Mexican Peso stumbles as US producer prices climb, challenges Fed rate cut speculation

  • Mexican Peso drops down for second day, losing 0.24%.
  • Powell's cautious inflation remarks and potential for ongoing tight policy boost USD, aided by high April PPI.
  • Contrasting Powell, Banxico's Ceja hints at possible rate cuts, contributing to Peso's decline ahead of June 27 meeting.

The Mexican Peso extended its losses against the US Dollar for the second straight day, following hawkish remarks by Federal Reserve (Fed) Chair Jerome Powell and dovish remarks by Bank of Mexico Governor Victoria Rodriguez Ceja. The Mexican currency is down 0.56% in the week. The USD/MXN trades at 16.84 and records gains of 0.24%.

Fed Chair Jerome Powell said he’s not expecting a “smooth road on inflation,” adding that it is moving lower and that “my confidence on that is not as high as it was before.” He expects the Gross Domestic Product (GDP) to grow by 2% or better with a strong labor market.

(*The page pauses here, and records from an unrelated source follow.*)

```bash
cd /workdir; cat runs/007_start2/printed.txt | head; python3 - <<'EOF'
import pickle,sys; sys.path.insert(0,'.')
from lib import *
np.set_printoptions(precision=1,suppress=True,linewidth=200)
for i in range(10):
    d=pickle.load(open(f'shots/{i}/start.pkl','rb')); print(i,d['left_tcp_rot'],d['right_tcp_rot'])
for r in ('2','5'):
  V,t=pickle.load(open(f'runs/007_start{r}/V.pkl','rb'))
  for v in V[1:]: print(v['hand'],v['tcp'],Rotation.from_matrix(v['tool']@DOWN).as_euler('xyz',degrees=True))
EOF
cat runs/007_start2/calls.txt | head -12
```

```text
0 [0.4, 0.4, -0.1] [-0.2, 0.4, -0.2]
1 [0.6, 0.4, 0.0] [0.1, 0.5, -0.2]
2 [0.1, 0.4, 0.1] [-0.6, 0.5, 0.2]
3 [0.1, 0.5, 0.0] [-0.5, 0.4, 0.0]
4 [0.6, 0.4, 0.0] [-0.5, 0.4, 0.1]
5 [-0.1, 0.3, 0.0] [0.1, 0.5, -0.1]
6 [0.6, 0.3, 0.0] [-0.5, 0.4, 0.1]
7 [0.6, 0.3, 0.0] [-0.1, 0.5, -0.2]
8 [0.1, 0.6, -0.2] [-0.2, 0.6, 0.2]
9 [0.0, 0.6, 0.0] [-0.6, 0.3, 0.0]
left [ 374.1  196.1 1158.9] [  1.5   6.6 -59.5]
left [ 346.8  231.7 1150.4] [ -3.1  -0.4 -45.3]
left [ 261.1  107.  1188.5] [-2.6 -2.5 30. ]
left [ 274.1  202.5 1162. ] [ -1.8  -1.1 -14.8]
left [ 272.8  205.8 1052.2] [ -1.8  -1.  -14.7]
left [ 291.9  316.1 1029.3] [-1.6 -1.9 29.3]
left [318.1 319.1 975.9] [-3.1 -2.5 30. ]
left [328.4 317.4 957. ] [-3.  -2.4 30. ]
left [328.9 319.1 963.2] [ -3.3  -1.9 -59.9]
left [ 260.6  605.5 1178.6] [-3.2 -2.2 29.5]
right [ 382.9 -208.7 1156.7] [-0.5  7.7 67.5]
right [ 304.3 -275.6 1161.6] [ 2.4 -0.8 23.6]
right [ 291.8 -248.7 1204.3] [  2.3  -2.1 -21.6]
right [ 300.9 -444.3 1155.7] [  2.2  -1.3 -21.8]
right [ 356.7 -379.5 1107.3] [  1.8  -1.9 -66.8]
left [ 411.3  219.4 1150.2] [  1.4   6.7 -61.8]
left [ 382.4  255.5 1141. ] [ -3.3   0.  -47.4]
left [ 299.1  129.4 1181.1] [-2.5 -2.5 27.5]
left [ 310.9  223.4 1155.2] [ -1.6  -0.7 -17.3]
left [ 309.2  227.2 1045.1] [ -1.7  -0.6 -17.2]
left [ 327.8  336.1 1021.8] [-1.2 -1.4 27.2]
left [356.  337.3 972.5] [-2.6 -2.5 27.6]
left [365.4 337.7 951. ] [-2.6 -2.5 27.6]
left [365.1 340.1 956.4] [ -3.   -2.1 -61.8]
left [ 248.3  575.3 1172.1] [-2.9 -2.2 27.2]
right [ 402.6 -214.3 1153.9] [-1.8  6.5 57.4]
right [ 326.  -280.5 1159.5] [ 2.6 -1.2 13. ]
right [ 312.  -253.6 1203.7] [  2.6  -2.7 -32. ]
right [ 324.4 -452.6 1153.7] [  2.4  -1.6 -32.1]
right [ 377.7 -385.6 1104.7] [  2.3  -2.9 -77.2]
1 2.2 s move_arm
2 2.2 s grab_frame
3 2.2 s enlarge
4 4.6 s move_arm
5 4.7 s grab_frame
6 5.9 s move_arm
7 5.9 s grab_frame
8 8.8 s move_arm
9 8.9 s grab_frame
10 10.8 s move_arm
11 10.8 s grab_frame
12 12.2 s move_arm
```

Powell noted that restrictive monetary policy “may” take longer than expected to do its work and bring inflation to the Fed’s 2% goal.

For the latest news about the Mexican Peso click here.

Earlier, the US Department of Labor revealed that the Producer Price Index (PPI) for April was higher than expected, in some measures, prompting investors to buy the Greenback. US Treasury yields edged up, while US equities trended lower before recovering at the time of writing.

On Monday, Bank of Mexico (Banxico) Governor Victoria Rodriguez Ceja said, “We could evaluate downward adjustments” to the main reference rate. She added that while general inflation has continued to rise, underlying prices have not. Therefore, depending on the evolution of the inflationary outlook, Banxico could evaluate continuing its easing cycle as soon as the next meeting on June 27. These comments came after the Mexican central bank kept the main reference rate unchanged at 11% last Thursday.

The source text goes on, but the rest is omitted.